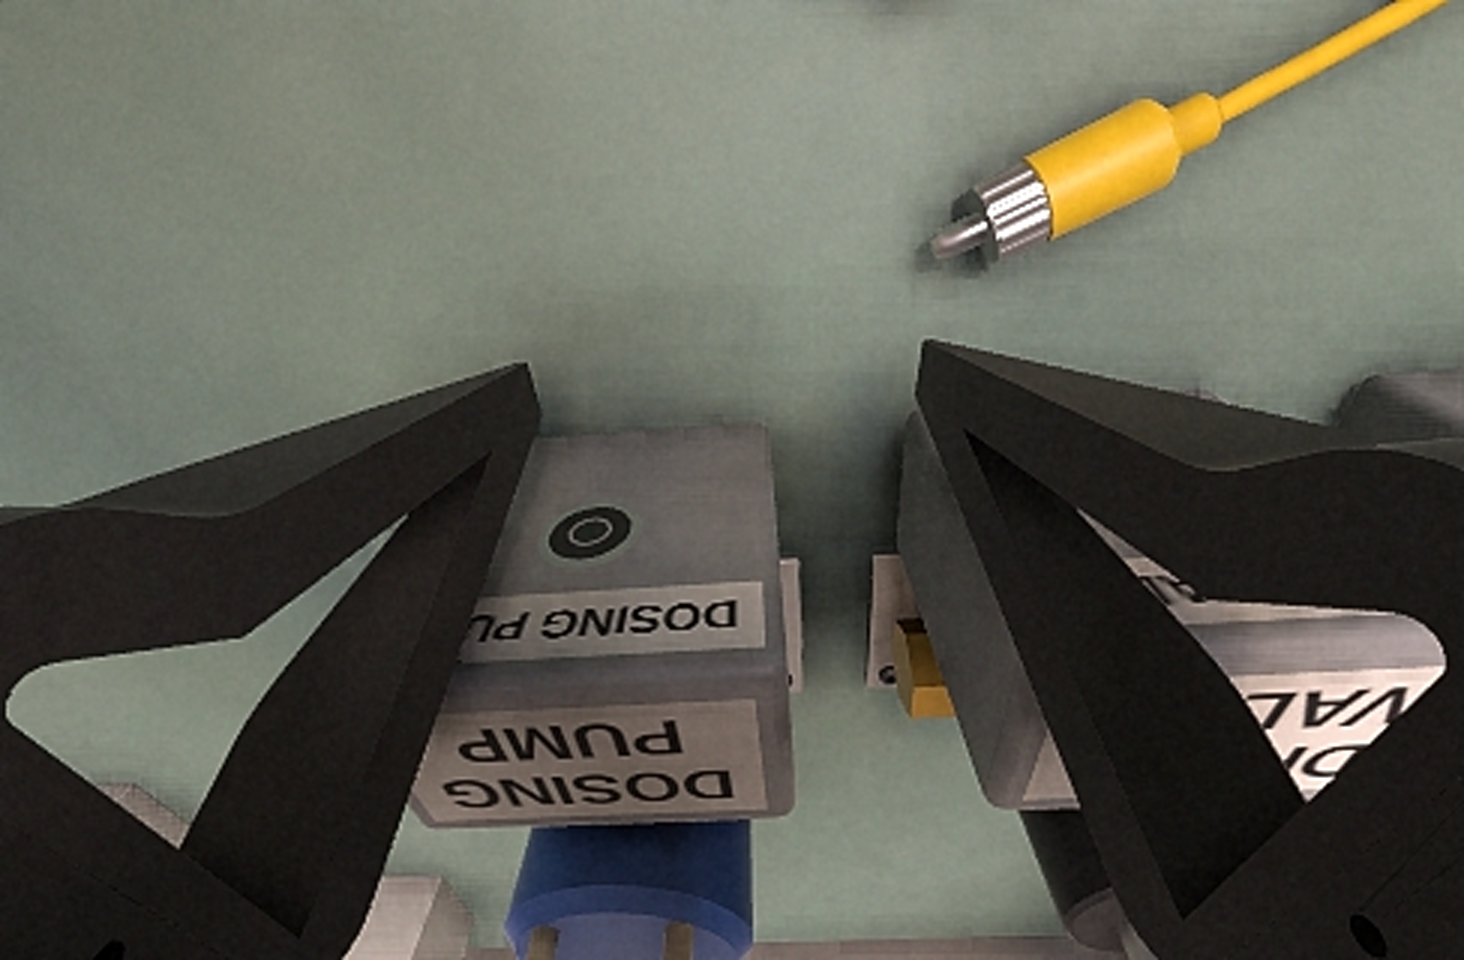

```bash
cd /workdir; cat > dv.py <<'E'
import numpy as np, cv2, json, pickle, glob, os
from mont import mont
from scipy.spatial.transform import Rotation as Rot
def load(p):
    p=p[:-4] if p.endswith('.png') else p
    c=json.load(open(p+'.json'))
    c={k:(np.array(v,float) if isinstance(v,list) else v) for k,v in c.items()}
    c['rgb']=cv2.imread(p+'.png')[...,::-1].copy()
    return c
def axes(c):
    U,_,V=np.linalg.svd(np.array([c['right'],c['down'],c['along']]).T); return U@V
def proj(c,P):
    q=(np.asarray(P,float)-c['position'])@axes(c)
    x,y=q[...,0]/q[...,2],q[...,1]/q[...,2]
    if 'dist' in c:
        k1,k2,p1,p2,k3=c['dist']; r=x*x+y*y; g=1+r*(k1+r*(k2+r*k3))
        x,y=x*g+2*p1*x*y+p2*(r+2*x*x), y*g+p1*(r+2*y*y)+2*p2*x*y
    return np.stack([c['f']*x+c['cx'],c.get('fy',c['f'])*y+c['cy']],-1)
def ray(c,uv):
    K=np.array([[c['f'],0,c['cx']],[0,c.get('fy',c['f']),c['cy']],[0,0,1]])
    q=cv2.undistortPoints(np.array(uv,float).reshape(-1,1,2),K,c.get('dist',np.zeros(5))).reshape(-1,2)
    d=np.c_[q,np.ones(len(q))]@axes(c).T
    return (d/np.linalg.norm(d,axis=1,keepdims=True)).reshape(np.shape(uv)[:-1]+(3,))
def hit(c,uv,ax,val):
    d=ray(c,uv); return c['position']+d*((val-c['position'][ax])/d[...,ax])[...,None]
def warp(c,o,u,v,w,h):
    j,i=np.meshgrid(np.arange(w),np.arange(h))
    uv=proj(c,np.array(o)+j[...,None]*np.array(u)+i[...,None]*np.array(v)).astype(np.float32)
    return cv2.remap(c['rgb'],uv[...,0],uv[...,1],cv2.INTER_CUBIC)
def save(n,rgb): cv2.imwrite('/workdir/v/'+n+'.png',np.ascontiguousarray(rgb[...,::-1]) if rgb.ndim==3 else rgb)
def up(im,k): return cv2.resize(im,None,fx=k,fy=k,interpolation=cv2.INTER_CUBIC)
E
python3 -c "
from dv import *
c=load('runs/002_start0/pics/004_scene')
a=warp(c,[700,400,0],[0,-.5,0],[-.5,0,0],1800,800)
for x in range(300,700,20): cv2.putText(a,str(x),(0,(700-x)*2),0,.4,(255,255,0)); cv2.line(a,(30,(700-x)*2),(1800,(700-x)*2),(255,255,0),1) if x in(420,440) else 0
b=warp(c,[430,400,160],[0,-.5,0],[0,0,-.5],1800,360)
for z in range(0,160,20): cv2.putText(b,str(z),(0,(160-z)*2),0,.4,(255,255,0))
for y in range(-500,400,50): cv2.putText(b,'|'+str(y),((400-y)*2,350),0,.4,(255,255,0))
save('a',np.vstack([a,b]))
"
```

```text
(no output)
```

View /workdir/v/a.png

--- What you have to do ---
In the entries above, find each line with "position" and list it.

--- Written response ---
    q=(np.asarray(P,float)-c['position'])@axes(c)
    d=ray(c,uv); return c['position']+d*((val-c['position'][ax])/d[...,ax])[...,None]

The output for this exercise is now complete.